According to sources, details of this disengagement mechanism — in terms of which height or area will be vacated and the scale — will be decided during diplomatic engagements and future military level talks.

“It has also been made clear that in the next round of talks, Depsang will also be discussed and that the entire eastern Ladakh region will be part of negotiations. Until now, they have insisted on disengagement at Pangong Tso where there is eyeball-to-eyeball confrontation,” sources said.

The Depsang issue, officials maintained, predates the current standoff by several years. In Depsang Plains, which is close to the strategically sensitive Daulat Beg Oldie post near the Karakoram Pass in the north, the Chinese have been blocking Indian soldiers at a place called Bottleneck from accessing Patrolling Points (PP) 10, 11, 11A, 12 and 13.

India’s current position, sources in the security establishment said, is bolstered by the fact that its troops withstood harsh winter and that there is no compulsion now to cede ground. Besides, they said, the Chinese have been brought to the negotiating table by India’s preemptive capture of key heights on the south bank of Pangong Tso in the Rezang La sector.

“It has brought China under pressure. We are overlooking some of their key posts from the heights we have captured. It is the only leverage we have over China for negotiations. It can’t be wasted on pushing them to Finger 8 alone. This could be a long process, but we have no option if we do not want matters to escalate in the summer,” sources said.

A Home Ministry official told The Indian Express that this push in talks was laid down over the last couple of months when both sides agreed to thinning of troops at friction points and across the region. “There has been about 30 per cent reduction in troops by both sides. It was imperative for both sides given the harsh winter and inhospitable conditions at those heights.
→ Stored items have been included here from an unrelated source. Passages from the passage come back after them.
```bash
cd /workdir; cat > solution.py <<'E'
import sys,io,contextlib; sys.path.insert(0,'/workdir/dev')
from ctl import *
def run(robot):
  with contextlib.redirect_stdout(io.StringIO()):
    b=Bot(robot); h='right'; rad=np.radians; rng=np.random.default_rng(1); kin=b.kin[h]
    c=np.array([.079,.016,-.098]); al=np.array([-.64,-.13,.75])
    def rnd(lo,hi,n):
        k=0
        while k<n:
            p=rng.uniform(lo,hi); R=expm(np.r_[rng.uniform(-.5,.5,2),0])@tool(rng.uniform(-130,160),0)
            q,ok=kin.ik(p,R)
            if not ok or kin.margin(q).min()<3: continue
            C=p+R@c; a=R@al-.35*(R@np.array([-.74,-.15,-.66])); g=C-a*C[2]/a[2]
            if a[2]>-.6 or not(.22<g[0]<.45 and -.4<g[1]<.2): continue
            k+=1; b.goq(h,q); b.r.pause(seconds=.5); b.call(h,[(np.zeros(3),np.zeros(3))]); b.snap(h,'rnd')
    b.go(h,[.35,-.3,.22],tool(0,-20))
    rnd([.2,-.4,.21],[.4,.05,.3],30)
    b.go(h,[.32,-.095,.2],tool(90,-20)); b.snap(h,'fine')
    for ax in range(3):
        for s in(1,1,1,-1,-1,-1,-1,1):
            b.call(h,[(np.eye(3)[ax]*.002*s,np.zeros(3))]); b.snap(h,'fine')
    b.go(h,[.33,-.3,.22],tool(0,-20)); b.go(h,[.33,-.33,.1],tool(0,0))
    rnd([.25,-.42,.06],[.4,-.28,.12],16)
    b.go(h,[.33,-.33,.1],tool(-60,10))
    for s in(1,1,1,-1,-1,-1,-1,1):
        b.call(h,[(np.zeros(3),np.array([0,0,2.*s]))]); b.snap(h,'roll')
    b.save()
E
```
Troops have to be rotated much faster in these conditions, and reduced strength at friction points helps,” the official said.

On Monday, the Army described the ninth round of military level talks held the day before as “positive, practical and constructive”, and said it had “enhanced mutual trust and understanding”. It said in a statement that the “two sides had a candid and in-depth exchange of views on disengagement along the Line of Actual Control in the Western Sector of China-India border areas”.

“The two sides agreed to push for an early disengagement of the frontline troops. They also agreed to follow the important consensus of their state leaders, maintain the good momentum of dialogue and negotiation, and hold the 10th round of the Corps Commander Level Meeting at an early date to jointly advance de-escalation,” it said.